Kontrollü içerik
Çok acayip günlerden geçiyoruz sevgili okur, farkındasın. Ve anne babalar olarak çocuklarımızı endişelere gark etmeden bu dönemi geçirmek çok da kolay değil.
Geçen 10 ay gösterdi ki gençler sandığımız gibi bilgisayar başında yaşayan beyni elektrize olmus, paralize canlılar değilmiş. Senden benden iyilermiş hatta değil mi?
Bir de bunların yeni sürümünü düşünün! Yani bizim doğurduklarımız. Çok daha ilerde, çok daha hızlı ve çok zekiler.
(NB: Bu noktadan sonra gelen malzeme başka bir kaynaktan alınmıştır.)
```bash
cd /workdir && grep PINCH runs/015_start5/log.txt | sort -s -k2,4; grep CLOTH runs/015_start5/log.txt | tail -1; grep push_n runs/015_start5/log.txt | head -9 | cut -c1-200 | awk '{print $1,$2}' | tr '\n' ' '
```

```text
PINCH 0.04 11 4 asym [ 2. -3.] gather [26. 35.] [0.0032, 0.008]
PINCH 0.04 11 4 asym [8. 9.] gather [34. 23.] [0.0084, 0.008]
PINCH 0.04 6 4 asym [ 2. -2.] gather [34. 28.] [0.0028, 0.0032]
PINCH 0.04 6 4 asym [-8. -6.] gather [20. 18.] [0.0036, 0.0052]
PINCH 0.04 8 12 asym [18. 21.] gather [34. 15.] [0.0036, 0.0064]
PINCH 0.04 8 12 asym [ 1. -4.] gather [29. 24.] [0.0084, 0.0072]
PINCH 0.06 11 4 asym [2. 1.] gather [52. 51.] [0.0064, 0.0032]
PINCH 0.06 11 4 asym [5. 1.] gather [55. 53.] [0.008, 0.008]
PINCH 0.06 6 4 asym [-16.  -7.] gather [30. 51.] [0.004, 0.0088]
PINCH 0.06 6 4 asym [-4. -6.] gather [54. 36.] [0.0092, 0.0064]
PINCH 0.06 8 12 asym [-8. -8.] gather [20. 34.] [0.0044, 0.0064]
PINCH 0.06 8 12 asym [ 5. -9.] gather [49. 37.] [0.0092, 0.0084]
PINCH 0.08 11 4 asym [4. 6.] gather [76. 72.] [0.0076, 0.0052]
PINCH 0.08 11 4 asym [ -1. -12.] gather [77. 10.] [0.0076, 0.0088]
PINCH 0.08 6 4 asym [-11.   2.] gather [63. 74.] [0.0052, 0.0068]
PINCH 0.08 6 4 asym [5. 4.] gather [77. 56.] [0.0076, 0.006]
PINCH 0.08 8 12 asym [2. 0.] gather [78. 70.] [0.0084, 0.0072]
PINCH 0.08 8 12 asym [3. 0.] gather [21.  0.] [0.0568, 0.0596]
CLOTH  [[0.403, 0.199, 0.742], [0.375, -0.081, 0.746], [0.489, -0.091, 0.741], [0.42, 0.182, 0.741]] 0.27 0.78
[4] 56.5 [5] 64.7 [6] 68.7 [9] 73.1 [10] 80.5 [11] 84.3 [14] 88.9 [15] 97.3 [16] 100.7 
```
Dolayısıyla şu “çocuk o anlamaz” kalıbını bir kenara koyalım. Anlıyorlar.
Peki içinden geçtiğimiz şu acayip günlerde çocuklarımıza sunduğumuz içeriği nasıl yöneticez konu bu.
Mesela benim çok fazla endişem var. Fakat bunları oğlumun yanında konuşup tartışmıyoruz kocamla. Çünkü aklını dersleri dışında şeylerle doldurmak istemiyorum.
Ne olduğunun farkında ve neyle uğraştığımızın. İçeriği saklamak olanaksız ki onlar zaten ellerindeki tabletlerden her şeye ulaşabiliyorlar. Dolayısıyla aklına takılan şeyler var. Sorduğu soruları makul anlatımlarla cevaplıyorum. Fazla detaya girmiyorum.
Ne kadar zeki olurlarsa olsunlar onlara dair kuşku etmememiz gereken bir şey var. Bütün çocuklar mutlu olmak ister, kendini güvende hissetmek ister. Dolayısıyla oğlumun güven duygusunu zedelemeyecek sınırda tutuyorum durumu.
Demek istediğim şu;
Çok acayip günlerden geçiyoruz evet. Ancak sanırım çocukları paylaştığımız içerikten biraz uzak tutmamız lazım. Tamamen değil, biraz.
Misal benim oğlumun arkadaşları arasında bir partinin seçim aracı geçerken bağırıp küfür edenler var. Bunlar daha 11 yaşında…
Kontrolsüz içerik güç değildir.
Ve küçücük çocukları bu kadar ağır bilgi bombardımanı altında bırakıp, en mutlu olmaları gereken zamanlarda böyle bir öfkeyle doldurmaya hiç gerek yok.
Hayat onları zaten yıpratacak. Büyüyecekler ve yorulacaklar.
Bırakalım şimdi çocukluklarının tadını çıkarsın.